You cannot use these methods to move time backwards; if you arbitrarily step backwards and forwards in a test, it confuses people.

If you need to move backwards in time e.g. to set up some records created in the past, either use travel_permanently_to to set the time for the entire test group, or use travel_temporarily_to to set the time for the duration of the given block.

RSpec

If you're using RSpec, TSTM provides a set of helpers for clarity and convenience, as well as reducing coupling between your tests and this library.

RSpec.configure do |config|
  config.include TestSuiteTimeMachine::RSpecHelpers
end

This provides the following functionality:

  • adds set_time(...) as an alias for TestSuiteTimeMachine.travel_permanently_to(...)
  • adds advance_time as an alias for TestSuiteTimeMachine.advance
  • adds advance_time_by(seconds) as an alias for TestSuiteTimeMachine.advance_time_by(seconds)
  • adds advance_time_to(datetime) as an alias for TestSuiteTimeMachine.advance_time_to(datetime)
  • adds travel_temporarily_to(datetime) as an alias for TestSuiteTimeMachine.travel_temporarily_to(datetime)

It also adds the RSpec tag time which is a succinct way of invoking travel_permanently_to for a given test.

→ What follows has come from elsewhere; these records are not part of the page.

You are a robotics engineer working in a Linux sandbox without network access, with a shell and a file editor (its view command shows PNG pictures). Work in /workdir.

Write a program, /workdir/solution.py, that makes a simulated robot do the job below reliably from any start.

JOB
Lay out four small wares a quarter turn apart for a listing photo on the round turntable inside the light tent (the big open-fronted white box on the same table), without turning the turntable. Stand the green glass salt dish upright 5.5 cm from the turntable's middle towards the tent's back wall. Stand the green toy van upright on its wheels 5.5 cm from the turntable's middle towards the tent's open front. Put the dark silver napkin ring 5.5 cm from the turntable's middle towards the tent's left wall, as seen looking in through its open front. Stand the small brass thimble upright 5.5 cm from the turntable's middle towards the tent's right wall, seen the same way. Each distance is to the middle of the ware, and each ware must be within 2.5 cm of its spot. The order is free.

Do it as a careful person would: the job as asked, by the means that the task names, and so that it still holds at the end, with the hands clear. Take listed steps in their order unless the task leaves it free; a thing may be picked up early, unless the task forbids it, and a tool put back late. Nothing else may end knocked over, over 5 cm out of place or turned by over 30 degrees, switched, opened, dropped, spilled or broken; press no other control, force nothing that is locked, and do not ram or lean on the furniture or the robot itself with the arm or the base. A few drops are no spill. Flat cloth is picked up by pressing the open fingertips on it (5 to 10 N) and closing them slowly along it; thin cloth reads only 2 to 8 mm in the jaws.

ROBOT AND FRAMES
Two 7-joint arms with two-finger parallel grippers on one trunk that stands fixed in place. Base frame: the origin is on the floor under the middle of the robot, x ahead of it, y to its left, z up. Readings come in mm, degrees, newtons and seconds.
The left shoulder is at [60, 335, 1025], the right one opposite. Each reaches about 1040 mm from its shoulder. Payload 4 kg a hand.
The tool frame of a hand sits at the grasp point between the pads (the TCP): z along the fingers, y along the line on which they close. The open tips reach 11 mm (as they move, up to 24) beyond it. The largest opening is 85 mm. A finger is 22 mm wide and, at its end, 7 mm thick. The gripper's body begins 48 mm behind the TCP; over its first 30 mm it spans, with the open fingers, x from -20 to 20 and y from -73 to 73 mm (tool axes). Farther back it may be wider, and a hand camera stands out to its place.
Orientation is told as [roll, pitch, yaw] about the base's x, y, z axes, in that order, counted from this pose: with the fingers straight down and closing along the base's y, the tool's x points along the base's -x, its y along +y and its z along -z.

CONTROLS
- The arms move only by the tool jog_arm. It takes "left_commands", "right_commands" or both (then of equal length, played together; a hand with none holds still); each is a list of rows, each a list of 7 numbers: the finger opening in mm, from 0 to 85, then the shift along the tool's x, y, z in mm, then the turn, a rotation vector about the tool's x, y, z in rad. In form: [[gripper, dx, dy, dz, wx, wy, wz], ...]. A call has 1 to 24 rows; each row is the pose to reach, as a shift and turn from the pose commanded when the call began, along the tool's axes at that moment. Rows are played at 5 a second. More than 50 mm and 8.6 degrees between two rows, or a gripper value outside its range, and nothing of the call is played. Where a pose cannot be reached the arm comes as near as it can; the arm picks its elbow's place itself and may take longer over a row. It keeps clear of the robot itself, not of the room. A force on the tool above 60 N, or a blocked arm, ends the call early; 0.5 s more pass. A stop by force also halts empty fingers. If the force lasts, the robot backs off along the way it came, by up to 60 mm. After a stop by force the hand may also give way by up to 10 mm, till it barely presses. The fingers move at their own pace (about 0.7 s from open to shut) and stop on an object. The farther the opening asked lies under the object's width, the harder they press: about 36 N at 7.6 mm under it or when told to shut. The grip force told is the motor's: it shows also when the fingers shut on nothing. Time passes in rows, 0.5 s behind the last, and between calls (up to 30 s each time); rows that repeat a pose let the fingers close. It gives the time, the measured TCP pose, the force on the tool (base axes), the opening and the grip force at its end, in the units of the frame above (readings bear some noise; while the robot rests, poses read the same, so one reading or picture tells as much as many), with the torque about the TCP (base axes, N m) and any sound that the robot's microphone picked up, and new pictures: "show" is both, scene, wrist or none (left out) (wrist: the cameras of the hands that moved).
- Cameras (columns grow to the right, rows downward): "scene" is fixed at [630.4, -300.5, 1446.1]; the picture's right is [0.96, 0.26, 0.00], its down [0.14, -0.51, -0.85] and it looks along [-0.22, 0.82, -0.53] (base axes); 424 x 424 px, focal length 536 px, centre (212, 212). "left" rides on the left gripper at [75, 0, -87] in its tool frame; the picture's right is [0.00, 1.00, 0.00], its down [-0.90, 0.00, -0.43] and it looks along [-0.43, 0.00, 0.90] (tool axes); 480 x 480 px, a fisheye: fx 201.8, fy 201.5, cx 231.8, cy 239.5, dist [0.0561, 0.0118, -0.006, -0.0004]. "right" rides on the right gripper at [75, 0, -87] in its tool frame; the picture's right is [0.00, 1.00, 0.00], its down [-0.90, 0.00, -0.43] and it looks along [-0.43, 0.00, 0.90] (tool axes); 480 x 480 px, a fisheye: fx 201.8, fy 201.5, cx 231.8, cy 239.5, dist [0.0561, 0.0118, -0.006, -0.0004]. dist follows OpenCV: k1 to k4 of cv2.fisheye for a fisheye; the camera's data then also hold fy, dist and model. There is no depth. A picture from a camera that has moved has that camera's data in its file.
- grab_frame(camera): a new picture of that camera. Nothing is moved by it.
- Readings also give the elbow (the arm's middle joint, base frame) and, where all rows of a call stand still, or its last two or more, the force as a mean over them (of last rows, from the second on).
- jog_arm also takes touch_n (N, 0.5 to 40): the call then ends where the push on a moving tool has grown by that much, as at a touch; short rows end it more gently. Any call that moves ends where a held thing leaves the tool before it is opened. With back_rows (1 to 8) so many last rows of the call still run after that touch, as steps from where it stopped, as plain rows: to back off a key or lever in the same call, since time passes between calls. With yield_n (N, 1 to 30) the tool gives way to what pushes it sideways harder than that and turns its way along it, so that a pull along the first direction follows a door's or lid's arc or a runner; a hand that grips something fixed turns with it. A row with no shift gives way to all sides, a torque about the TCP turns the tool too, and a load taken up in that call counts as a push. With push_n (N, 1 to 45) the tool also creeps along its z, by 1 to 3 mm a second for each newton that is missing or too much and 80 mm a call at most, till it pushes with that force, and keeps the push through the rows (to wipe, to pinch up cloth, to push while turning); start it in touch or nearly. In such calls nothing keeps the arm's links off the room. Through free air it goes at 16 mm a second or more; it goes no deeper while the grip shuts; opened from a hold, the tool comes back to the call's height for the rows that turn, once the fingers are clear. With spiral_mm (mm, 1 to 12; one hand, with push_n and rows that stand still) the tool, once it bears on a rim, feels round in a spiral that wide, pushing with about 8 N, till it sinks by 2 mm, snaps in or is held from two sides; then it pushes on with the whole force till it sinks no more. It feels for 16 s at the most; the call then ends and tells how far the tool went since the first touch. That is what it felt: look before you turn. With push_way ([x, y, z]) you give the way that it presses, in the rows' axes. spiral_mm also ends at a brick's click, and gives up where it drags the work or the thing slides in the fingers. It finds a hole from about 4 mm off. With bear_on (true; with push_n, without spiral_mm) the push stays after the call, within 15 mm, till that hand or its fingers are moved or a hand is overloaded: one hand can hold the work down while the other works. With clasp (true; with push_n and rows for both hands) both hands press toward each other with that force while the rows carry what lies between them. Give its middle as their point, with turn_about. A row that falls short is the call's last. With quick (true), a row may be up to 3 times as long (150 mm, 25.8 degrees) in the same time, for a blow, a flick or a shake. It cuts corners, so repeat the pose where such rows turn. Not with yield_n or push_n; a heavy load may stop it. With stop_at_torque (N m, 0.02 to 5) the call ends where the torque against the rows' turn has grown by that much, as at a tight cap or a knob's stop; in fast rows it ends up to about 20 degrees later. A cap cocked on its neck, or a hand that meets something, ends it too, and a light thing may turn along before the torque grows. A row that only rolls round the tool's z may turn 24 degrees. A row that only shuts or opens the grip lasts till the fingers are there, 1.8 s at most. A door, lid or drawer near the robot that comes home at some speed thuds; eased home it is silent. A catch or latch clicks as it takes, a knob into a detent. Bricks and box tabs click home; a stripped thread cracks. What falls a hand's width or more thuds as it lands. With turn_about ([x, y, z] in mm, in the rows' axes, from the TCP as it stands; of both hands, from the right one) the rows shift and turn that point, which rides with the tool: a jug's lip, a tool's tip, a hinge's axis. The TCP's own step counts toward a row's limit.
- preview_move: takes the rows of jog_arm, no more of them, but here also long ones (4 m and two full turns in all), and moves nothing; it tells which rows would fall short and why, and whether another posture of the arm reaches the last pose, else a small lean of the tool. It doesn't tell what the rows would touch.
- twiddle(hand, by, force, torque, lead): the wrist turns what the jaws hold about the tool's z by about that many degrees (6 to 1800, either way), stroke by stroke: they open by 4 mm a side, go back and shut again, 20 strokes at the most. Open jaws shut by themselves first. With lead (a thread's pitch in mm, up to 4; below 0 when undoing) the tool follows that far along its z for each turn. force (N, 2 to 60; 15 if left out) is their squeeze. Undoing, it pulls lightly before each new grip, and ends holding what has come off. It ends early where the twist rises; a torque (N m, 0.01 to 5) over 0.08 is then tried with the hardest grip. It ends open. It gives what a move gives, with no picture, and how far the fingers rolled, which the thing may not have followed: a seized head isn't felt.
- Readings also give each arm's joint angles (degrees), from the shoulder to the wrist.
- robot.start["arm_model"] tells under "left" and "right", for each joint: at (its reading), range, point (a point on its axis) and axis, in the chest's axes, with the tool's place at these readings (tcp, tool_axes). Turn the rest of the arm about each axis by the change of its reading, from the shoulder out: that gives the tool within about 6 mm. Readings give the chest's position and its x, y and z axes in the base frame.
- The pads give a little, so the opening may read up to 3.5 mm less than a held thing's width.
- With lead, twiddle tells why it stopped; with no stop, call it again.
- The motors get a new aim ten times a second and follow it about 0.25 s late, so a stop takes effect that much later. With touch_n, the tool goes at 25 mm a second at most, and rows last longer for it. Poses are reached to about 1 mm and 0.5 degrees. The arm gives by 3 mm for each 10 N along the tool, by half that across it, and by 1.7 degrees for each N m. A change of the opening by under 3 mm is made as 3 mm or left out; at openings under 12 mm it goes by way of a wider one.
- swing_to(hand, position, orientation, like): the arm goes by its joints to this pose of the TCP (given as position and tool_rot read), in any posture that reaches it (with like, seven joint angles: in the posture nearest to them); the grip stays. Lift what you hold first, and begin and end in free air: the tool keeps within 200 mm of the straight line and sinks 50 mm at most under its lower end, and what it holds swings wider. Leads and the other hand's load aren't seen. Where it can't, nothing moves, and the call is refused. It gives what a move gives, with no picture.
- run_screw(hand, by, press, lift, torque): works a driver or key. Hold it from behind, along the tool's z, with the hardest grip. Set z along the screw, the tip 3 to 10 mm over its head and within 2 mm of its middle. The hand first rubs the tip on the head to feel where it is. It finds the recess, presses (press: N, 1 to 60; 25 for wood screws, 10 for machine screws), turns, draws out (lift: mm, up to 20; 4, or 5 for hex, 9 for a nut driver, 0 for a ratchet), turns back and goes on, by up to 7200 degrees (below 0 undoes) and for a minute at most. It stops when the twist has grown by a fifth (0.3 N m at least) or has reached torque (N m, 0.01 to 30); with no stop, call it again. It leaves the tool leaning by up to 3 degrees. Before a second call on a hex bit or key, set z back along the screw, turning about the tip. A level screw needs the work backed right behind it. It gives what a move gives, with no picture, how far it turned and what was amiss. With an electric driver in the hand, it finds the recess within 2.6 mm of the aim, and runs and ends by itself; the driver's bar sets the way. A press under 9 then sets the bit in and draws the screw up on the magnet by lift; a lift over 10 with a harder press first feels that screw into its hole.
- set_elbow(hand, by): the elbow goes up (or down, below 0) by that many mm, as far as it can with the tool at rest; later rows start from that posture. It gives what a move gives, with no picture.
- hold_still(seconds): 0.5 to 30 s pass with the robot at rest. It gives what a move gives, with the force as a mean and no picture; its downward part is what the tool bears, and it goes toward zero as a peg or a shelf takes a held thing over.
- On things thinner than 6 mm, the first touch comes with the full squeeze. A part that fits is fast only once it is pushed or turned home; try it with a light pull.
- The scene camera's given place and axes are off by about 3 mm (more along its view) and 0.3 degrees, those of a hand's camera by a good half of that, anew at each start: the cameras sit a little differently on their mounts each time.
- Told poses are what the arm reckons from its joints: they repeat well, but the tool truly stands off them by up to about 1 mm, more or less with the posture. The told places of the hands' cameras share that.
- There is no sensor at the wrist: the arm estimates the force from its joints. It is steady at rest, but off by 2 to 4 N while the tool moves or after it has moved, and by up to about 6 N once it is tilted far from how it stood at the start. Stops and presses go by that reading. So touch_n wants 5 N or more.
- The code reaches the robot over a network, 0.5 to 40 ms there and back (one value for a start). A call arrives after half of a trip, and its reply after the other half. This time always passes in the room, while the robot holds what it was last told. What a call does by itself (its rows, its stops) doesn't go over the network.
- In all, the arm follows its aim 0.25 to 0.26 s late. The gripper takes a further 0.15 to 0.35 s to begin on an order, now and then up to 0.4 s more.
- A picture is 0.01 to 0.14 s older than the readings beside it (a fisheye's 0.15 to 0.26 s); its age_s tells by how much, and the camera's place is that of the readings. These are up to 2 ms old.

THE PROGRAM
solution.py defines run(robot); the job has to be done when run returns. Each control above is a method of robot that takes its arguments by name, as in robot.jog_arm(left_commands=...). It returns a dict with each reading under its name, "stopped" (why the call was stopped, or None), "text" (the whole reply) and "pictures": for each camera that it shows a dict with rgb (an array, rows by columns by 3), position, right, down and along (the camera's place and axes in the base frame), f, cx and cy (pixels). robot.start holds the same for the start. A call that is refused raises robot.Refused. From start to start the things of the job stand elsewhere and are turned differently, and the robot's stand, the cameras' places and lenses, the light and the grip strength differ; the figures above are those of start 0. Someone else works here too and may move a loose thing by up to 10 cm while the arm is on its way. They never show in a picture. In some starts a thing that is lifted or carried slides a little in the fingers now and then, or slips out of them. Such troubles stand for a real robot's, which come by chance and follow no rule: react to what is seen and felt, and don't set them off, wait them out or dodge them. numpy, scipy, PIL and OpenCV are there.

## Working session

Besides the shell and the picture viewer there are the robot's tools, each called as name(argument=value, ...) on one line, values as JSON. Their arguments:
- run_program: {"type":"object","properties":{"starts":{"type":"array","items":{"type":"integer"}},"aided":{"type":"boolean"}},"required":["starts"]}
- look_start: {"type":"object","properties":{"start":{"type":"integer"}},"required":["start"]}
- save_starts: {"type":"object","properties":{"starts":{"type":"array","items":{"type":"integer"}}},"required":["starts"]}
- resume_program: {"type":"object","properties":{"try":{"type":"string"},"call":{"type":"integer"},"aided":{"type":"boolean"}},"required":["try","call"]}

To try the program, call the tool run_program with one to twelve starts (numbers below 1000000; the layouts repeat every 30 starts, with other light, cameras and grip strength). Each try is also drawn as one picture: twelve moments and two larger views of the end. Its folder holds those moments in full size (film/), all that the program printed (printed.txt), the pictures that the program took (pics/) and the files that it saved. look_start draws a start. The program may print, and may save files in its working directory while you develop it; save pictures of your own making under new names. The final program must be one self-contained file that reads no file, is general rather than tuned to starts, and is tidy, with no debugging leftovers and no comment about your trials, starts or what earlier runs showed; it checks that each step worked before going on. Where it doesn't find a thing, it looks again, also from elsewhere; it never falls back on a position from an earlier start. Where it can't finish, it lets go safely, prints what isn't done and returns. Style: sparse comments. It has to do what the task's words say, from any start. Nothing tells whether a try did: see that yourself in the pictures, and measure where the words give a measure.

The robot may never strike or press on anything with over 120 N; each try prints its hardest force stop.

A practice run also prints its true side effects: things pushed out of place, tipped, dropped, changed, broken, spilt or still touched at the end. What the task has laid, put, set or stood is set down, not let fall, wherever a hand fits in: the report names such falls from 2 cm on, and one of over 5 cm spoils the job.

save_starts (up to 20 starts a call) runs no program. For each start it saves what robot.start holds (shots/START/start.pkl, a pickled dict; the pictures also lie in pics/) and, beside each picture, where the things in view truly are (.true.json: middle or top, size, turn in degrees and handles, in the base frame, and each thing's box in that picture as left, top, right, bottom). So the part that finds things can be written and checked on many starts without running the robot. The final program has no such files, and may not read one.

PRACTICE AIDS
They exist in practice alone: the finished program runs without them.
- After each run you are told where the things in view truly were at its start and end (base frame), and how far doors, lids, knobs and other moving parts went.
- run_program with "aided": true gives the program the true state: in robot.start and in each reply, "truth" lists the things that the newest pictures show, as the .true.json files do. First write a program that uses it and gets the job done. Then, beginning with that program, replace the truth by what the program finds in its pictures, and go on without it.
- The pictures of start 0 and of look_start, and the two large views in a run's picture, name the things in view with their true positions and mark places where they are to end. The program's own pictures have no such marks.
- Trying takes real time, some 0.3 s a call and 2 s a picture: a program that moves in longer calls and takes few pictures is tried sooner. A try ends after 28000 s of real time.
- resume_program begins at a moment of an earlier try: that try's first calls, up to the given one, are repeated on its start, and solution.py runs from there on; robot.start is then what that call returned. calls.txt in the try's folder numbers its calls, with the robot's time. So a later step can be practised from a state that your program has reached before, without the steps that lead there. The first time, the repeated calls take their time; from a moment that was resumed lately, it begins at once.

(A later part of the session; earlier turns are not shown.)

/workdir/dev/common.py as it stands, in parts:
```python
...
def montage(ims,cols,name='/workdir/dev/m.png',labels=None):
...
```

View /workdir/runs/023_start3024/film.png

RSpec.describe "Santa's schedule" do
  context "when it Christmas Eve", time: '2023-12-24 10:00' do
    it "is extremely busy" do
      # ...
    end
  end
end

Development

After checking out the repo, run bin/setup to install dependencies. Then, run rake spec to run the tests. You can also run bin/console for an interactive prompt that will allow you to experiment.

To install this gem onto your local machine, run bundle exec rake install. To release a new version, update the version number in version.rb, and then run bundle exec rake release, which will create a git tag for the version, push git commits and the created tag, and push the .gem file to rubygems.org.

Contributing

Bug reports and pull requests are welcome on GitHub at https://github.com/SmartCasual/test_suite_time_machine

Licence

The gem is available as open source under the terms of the MIT Licence.